'Homos, Or Everyone in America' review

Theatre, Drama
4 out of 5 stars
Tyrone Huntley (the Academic) and Harry McEntire (the Writer)
Marc Brenner Tyrone Huntley (the Academic) and Harry McEntire (the Writer)

Jordan Seavey's 'post-gay' relationship drama is brilliantly provocative

It’s odd not being fully seen, isn’t it? ‘Homos, or Everyone in America’ is staged in-the-round, with the audience sat right on the edge of the performance space. Yet no matter how close we might feel to the male gay couple at the centre of this story, the actors refuse to acknowledge our presence. For all the warmth and laughter generated by this brilliantly provocative modern-day romance, an invisible wall remains between ‘us’ and ‘them’.  
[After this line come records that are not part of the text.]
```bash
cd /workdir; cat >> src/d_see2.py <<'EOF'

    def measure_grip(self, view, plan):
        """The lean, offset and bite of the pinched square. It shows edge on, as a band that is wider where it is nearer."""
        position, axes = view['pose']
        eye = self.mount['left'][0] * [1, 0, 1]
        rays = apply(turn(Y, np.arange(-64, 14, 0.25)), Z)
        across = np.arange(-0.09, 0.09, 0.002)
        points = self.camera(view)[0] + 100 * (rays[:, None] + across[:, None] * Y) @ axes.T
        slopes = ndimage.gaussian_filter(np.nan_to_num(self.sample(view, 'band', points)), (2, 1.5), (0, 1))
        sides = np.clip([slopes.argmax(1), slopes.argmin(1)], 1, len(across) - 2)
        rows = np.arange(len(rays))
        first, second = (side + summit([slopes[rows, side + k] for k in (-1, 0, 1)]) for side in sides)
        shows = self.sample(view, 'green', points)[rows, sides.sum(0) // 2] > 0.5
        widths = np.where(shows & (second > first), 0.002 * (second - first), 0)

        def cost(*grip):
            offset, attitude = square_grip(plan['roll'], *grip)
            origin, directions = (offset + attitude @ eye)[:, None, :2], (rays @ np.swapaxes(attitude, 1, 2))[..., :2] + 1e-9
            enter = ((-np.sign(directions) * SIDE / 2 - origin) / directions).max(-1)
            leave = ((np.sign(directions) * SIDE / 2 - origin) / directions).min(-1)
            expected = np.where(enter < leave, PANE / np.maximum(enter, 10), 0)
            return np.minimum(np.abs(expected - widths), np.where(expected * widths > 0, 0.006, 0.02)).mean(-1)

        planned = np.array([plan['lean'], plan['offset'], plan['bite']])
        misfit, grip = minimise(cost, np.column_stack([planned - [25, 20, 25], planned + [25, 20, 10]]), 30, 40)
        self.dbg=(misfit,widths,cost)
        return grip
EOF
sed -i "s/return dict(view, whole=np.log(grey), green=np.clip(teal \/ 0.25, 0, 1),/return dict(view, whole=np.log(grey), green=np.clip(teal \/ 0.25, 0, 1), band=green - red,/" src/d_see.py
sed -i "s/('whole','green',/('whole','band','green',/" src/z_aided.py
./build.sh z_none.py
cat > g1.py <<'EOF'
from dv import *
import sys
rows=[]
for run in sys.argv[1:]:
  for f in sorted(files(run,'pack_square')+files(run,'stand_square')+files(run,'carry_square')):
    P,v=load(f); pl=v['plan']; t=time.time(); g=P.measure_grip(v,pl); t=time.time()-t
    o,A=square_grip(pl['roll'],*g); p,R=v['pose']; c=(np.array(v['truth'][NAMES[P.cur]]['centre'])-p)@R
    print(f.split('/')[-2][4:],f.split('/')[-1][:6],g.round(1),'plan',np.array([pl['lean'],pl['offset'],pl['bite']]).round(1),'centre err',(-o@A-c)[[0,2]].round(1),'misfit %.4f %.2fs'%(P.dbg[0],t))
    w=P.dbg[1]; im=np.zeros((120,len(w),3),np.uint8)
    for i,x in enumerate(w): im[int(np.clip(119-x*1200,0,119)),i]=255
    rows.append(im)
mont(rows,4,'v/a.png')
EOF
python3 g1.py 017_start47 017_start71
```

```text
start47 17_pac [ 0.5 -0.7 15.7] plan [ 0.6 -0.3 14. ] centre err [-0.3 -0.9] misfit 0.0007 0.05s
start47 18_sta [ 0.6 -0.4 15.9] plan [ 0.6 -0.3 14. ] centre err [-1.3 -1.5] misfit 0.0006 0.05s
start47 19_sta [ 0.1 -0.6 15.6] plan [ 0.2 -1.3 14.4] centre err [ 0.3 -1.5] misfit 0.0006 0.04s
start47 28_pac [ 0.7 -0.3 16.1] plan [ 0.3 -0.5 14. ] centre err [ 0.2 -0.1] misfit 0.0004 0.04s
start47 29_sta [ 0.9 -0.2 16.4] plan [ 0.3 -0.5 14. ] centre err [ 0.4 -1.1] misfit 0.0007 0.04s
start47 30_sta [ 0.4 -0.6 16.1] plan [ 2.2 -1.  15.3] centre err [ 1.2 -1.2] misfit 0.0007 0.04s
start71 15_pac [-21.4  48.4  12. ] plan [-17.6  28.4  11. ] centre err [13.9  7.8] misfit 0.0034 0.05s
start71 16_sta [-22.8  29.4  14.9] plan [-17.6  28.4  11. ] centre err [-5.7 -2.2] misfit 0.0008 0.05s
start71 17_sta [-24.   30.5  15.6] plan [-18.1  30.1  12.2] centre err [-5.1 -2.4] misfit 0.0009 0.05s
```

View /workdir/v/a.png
The action unfolds in playwright Jordan Seavey’s hometown, Brooklyn, and explores the relationship between a witty but cynical Writer (Harry McEntire) and a ‘woke’ and romantic Academic (Tyrone Huntley). The roles are brilliantly fleshed out, and McEntire and Huntley generate such a natural chemistry they basically glow.  
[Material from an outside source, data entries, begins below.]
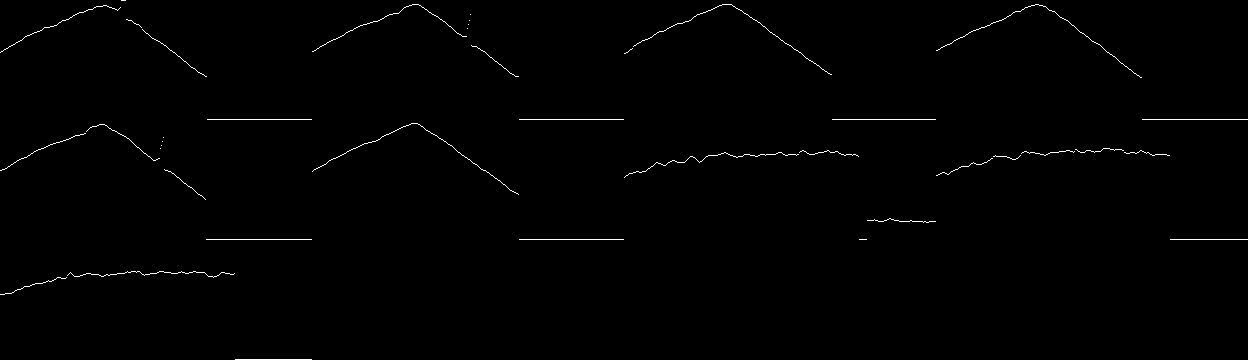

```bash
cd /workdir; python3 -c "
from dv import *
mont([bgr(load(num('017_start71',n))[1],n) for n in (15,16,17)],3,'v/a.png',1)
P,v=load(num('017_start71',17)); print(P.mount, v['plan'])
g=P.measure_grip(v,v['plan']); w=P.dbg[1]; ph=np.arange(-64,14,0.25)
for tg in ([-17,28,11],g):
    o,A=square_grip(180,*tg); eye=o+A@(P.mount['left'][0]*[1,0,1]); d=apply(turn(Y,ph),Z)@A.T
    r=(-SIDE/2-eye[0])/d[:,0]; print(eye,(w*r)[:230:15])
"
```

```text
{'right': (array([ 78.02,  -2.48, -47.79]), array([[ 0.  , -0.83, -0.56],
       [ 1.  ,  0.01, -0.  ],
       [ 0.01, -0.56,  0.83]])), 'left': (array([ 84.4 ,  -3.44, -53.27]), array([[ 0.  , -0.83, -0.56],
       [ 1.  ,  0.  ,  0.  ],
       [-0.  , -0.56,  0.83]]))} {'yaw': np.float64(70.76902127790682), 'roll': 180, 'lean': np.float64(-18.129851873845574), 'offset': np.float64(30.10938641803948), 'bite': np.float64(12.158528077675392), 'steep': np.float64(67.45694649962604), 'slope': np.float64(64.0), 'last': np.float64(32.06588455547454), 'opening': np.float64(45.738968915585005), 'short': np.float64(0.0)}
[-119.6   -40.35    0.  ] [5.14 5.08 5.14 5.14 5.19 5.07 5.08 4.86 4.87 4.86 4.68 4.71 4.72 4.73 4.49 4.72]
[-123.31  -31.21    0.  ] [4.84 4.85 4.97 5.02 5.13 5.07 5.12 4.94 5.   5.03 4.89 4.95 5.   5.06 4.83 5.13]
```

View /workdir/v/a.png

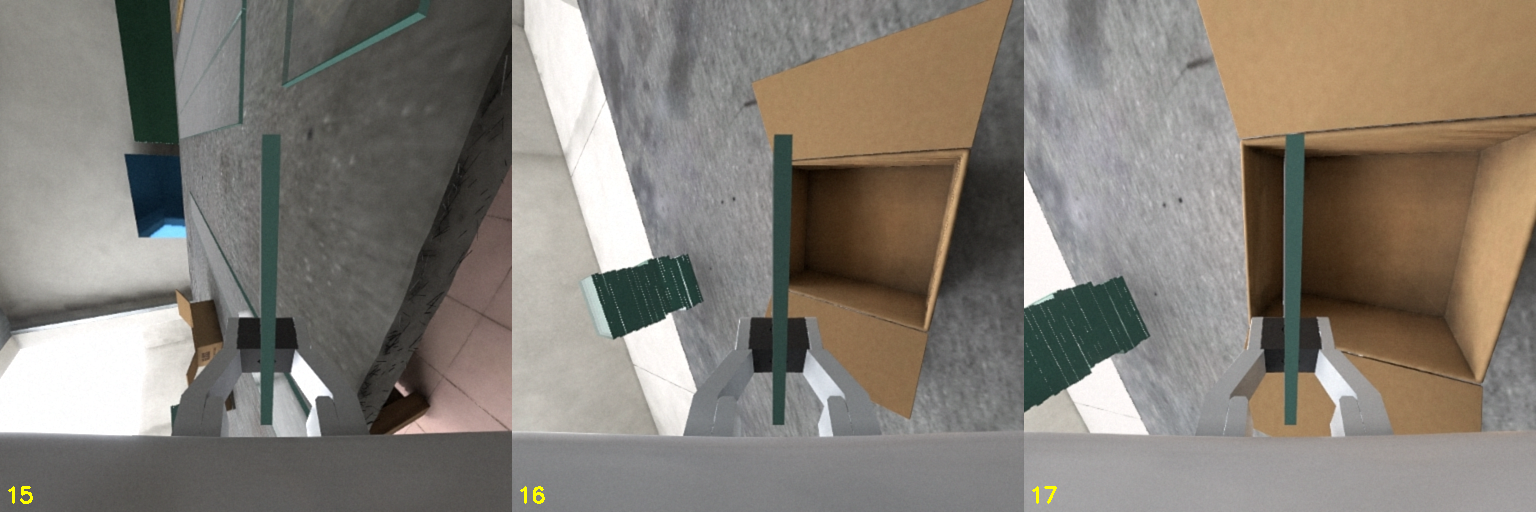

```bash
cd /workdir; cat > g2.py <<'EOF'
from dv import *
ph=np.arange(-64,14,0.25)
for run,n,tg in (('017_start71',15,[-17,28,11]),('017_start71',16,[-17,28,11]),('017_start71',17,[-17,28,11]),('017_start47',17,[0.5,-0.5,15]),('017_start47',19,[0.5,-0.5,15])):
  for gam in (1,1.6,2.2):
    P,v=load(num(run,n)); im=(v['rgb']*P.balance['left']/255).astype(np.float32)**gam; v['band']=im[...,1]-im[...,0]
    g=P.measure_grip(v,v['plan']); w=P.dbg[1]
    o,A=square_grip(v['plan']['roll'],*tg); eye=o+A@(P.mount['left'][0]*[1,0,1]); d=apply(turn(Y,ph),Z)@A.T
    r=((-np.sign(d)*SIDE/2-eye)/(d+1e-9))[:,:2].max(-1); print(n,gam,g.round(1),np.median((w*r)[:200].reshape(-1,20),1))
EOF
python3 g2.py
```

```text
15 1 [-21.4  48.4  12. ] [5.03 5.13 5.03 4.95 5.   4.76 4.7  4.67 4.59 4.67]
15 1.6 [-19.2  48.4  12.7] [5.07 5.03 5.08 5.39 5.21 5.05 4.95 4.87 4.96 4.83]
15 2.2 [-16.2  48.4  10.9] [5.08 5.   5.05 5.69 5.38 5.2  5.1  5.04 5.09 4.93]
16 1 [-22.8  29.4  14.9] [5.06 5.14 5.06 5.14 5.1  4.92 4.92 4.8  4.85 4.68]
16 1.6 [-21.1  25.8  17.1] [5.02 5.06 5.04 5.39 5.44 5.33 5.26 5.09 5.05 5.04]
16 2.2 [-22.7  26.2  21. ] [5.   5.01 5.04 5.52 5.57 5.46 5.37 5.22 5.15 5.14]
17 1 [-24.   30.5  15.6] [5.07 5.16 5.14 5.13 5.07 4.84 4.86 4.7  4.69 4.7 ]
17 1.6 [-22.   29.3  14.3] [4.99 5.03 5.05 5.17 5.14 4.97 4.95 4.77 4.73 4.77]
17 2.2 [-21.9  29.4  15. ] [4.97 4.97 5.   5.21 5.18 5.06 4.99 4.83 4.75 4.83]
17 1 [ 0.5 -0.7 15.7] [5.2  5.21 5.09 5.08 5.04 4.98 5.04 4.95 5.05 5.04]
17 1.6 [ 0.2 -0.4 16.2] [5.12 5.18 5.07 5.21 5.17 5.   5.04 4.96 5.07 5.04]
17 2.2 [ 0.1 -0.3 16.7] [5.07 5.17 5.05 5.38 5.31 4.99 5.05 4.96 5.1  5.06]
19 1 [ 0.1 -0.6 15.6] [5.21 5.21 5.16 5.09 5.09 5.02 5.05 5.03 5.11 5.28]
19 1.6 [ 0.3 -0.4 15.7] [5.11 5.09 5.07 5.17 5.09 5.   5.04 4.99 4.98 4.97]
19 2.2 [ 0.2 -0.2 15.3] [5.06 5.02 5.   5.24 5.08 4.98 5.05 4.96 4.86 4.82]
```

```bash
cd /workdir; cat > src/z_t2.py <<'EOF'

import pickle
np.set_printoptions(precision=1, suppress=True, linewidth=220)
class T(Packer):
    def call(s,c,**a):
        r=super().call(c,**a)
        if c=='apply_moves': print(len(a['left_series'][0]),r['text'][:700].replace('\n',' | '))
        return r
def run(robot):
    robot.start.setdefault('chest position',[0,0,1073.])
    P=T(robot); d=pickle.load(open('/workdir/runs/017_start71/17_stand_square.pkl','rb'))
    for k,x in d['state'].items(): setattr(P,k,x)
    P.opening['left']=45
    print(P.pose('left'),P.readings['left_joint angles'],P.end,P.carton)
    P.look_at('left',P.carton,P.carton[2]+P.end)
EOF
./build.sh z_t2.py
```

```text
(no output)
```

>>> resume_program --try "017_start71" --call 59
The two drink, dance, kiss, and passionately debate absolutely everything, but particularly their own conflicted feelings about identity, race and sexuality in early 2000s New York.  The Academic believes in progress – surely gay marriage is just around the corner – but the Writer isn’t nearly so certain about progress, romance, the future.  

Gradually darkness and doubt rise up through the gaps of Josh Seymour’s forensically choreographed production. Hopeful scenes are abruptly terminated on a note of fear; outpourings of love are juxtaposed with encounters heavy with regret. In between the scenes, the Academic gasps for air, in great pain and unable to find the help or comfort he needs.  

Lee Newby’s set – flooded with sand and dotted with display boxes of sweet-smelling toiletries – begins to turn sour. What once felt like a luxury escape starts to feel like a marooned island. It’s all a little too good to be true: a ‘Post Gay Fantasia’ that remains, for now, just that – a fantasy.